I explained to him that, first, I was the CFO and, second, it was no longer necessary to prepare the report. Then I asked him, “So how long have you been preparing this report?”
“Ever since I replaced the guy who had the job before me,” he told me.
“Who did you replace?” I asked.
“A guy named Harry Kraemer,” he replied.
You can imagine the good laugh I got out of this one. The moral of the story is that there is an endless list of possible reports, with countless permutations. Unless you take the time to eliminate the ones you do not need, you will waste hours of your time and your teammates' time.
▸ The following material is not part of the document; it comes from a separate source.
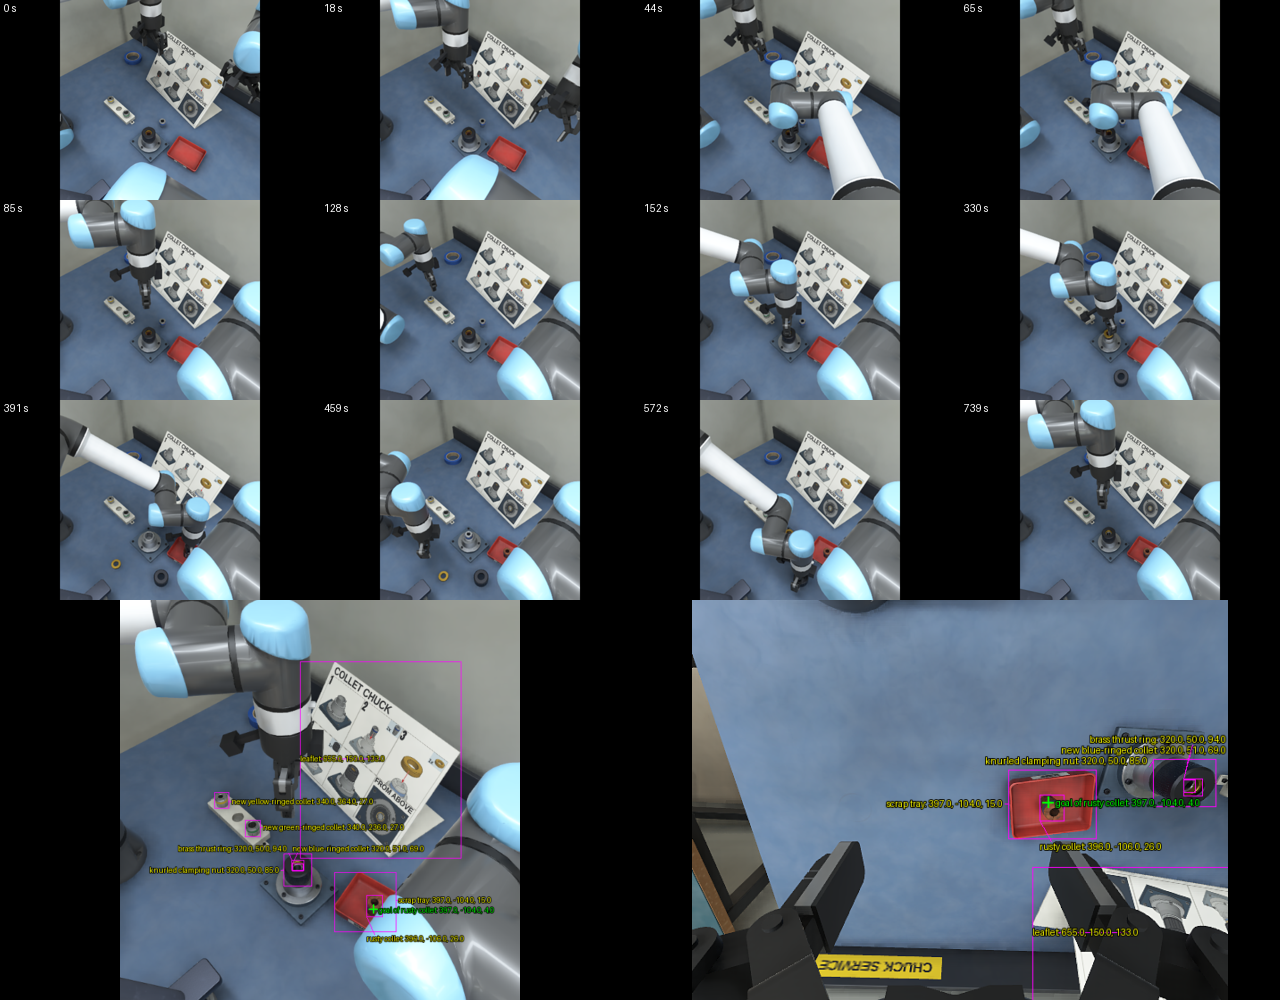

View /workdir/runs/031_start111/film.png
Measuring is important, but you need to be strategic and discerning about what you measure and why. You simply don't have enough time to review all the information, all the time. Successful organizations do not just generate and collect data. They turn data into information, and information into knowledge that they can use to make decisions. They do not get bogged down with data and making reports, but target the data they need to become knowledgeable and make informed decisions.
Speed is of the essence in business, and you need to be able to make decisions based on incomplete information—that's right, incomplete information. You also need to inject a sense of urgency into decision making, because there are many people in an organization who can give you reasons why you ought to delay the decision until tomorrow. My experience was always that unless you could give me a really good reason to wait, we were charging ahead. Whenever I encountered someone who wanted to delay a decision, I always asked what we did not know now that could significantly improve our ability to make a decision later. This was not a case of expediency for its own sake. Most of the time when you lose, it is not so much a result of making the wrong decision as it is waiting too long to make a decision.
A key principle attributed to Colin Powell is not to take action if the information you currently have gives you less than a 40 percent chance of success. At the same time, you cannot wait until you have enough facts to be 100 percent sure, because by that time, it is almost always too late.1 The reason people feel they need to have 100 percent of the information is that they are worried about making a mistake. I think this concern is overstated. If we have 40 percent of the information we need, we will probably choose the right direction. However, if it turns out that we are headed in the wrong direction, we will adjust. It may be as subtle as changing from north to northwest, but that's fairly easy to do if you are already moving in the first place. As soon as you have the necessary information, even if it is incomplete, get moving!
One of the best examples of a leader who made decisions and acted decisively on incomplete information was Lance Piccolo, an executive vice president at Baxter who went on to become CEO of Caremark. As a Marine and a football player, Lance developed a strong orientation toward action. Anytime one of us heard his favorite expression, “We're going to take that hill,” we knew we'd better get our boots on. There was no use trying to delay on the grounds of needing more data. Lance would tell us, “There were times as a Marine I was ordered to take a hill. The senior officer would say, ‘Piccolo, you took the wrong hill!’ But I would tell him, ‘We took it aggressively, sir!’” His point was well taken: gather data, transform data into information and knowledge, make a decision, and go. If you hesitate, you won't take the hill, and you could lose the battle—and the war.